Joëlle Milquet. © Belga

Victimes de terrorisme : le rapport Milquet préconise une réparation complète par les Etats

Le Vif

Les victimes d’actes de terrorisme dans l’Union européenne doivent avoir droit à une indemnisation multidisciplinaire par les Etats, qui aujourd’hui n’interviennent souvent que par le biais d’une compensation financière limitée et tardive, ressort-il d’un rapport de la conseillère spéciale du président de la Commission européenne, Joëlle Milquet.

Sollicitée en 2017 par Jean-Claude Juncker, l’ancienne ministre belge de l’Intérieur a présenté son rapport ce lundi, journée européenne de commémoration des victimes du terrorisme en souvenir des attentats du 11 mars 2004 à la gare d’Atocha à Madrid, les plus meurtriers commis jusqu’ici sur le sol de l’UE.

« Aujourd’hui, l’Etat ne doit intervenir qu’à titre subsidiaire par rapport à l’auteur (de l’acte terroriste), souvent insolvable. Il doit proposer une indemnisation dite équitable, ce qui reste très flou et limité à une assistance financière », constate Mme Milquet.

La conseillère spéciale propose de substituer à ce principe une logique de droit: l’Etat devrait ainsi offrir une indemnisation complète, sur base d’une expertise des dommages subis qui envisage aussi les aspect médicaux, psychologiques, socio-professionnels, etc. Et sans se contenter d’un montant forfaitaire potentiellement insuffisant.

La réparation se ferait aussi en nature, via des services en soins de santé pluridisciplinaires, un soutien administratif et la désignation d’une personne de référence.

Le rapport Milquet envisage par ailleurs le cas des victimes touchées par un attentat commis dans un pays autre que l’Etat de résidence. Pour éviter à ces victimes les difficultés de procédure, de traduction, ou le risque de voir des expertises non reconnues, ce serait le pays de résidence qui indemniserait, à charge pour lui de se retourner ensuite sur le pays où a été commis l’acte terroriste. La victime pourrait toutefois choisir de mener la procédure dans ce dernier Etat si le système de réparation y est plus favorable.

L’harmonisation des règles de paiement d’urgence, des critères d’indemnisation, de la définition d’acte terroriste, ainsi qu’une coopération accrue des services de police, de justice, de santé, figurent également parmi les priorités du rapport.

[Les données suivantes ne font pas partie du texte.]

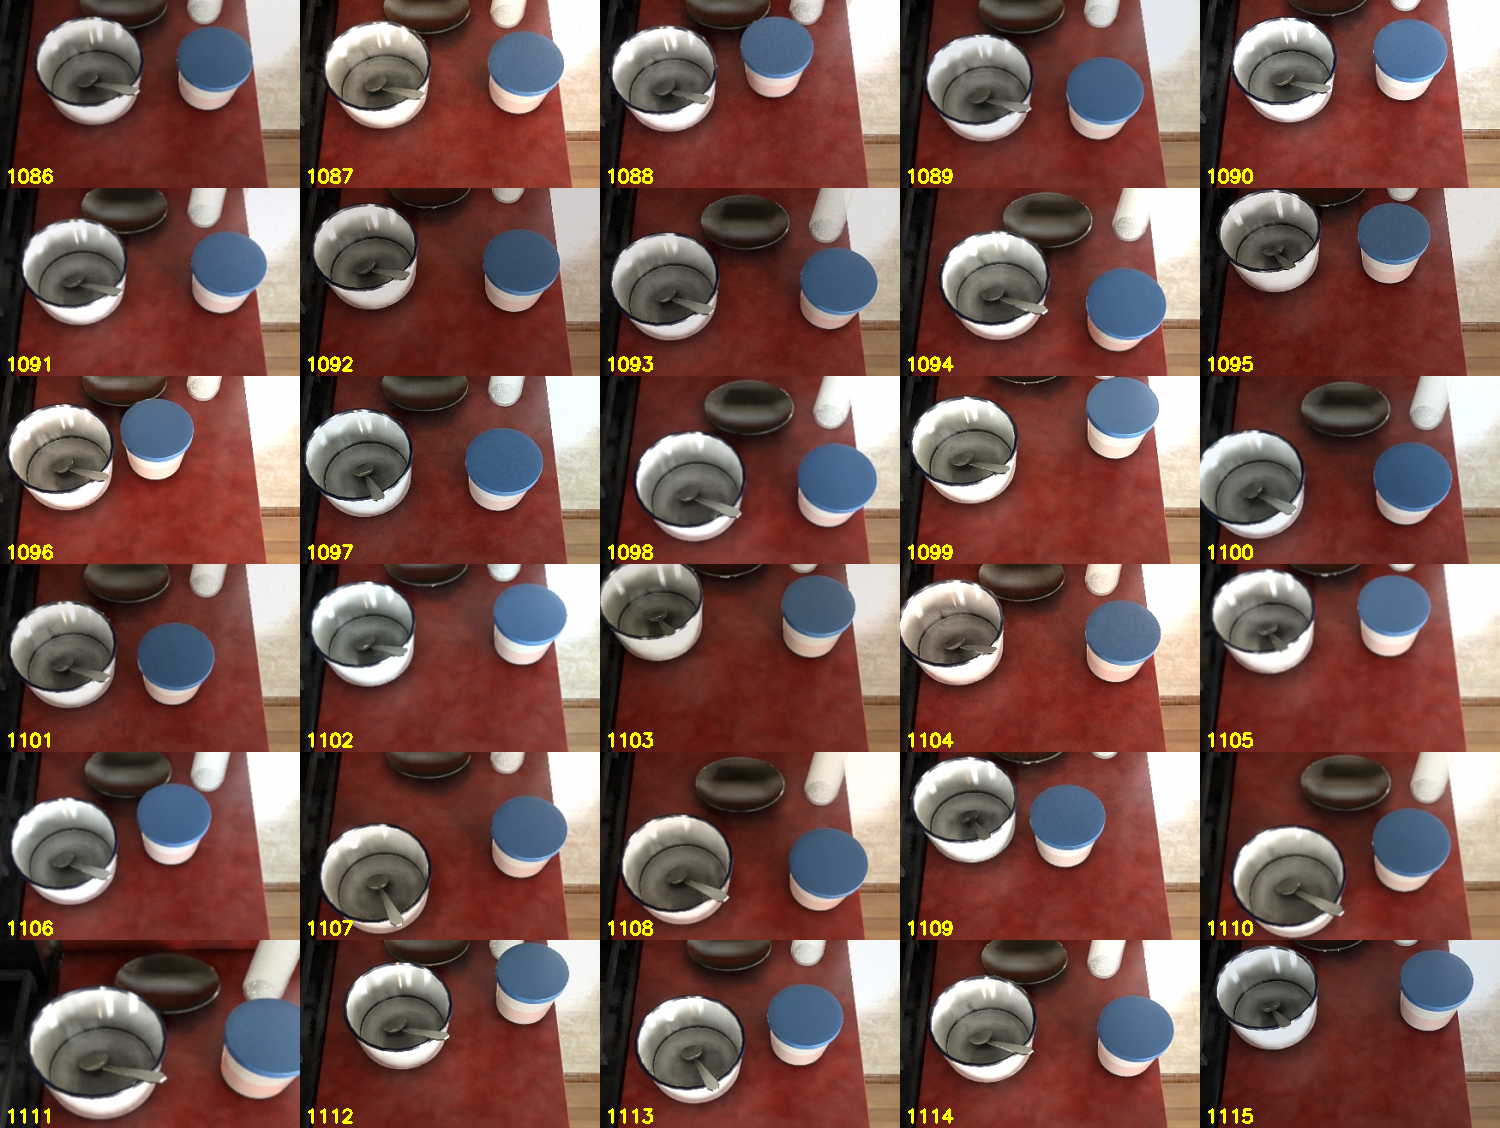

Pour les Etats débordés par l’ampleur d’une ou de plusieurs attaques, un fonds de solidarité européen serait prévu. « C’est une stratégie à cinq ans pour la Commission européenne. Au niveau belge, une même logique devrait prévaloir, avec une agence interfédérale, un délégué national aux droits de victimes ou un centre de coordination relevant du Comité de concertation pour associer les différents niveaux de pouvoir », plaide Mme Milquet (cdH).

A ses yeux, le financement de cette politique pourrait être recherché hors budget de l’Etat, par un prélèvement obligatoire sur certains contrats d’assurance, ou sur le monopole des jeux (Loterie nationale), voire sur les amendes administratives de stationnement ou routières.

Mme Milquet prend l’exemple de la France, où le fonds de garantie qui indemnise les victimes du terrorisme (FGTI) est alimenté par une taxe sur les contrats d’assurance de 5,90 euros.

Le paquet de 41 recommandations du rapport Milquet envisage en outre les victimes de trafic d’êtres humains ou de violences de genre. Il n’est pas à prendre ou à laisser. Certaines mesures sont plus sensibles que d’autres, comme celles empiétant sur la souveraineté des Etats membres ou les plus coûteuses. La Belge espère toutefois que Jean-Claude Juncker avancera rapidement sur quelques-unes des recommandations.

De son côté, la Commission a salué le document, tout en rappelant ce qu’elle avait déjà initié en la matière. « Ce rapport montre clairement que nous devons continuer notre travail en faveur des droits des victimes », a reconnu M. Juncker. Prudente, la Commission a toutefois souligné que les points de vue exprimés dans le document ne reflétaient « pas nécessairement la position de la Commission ou de son président ».

Le Centre européen d’expertise pour les victimes de terrorisme devrait ouvrir avant la fin de l’année.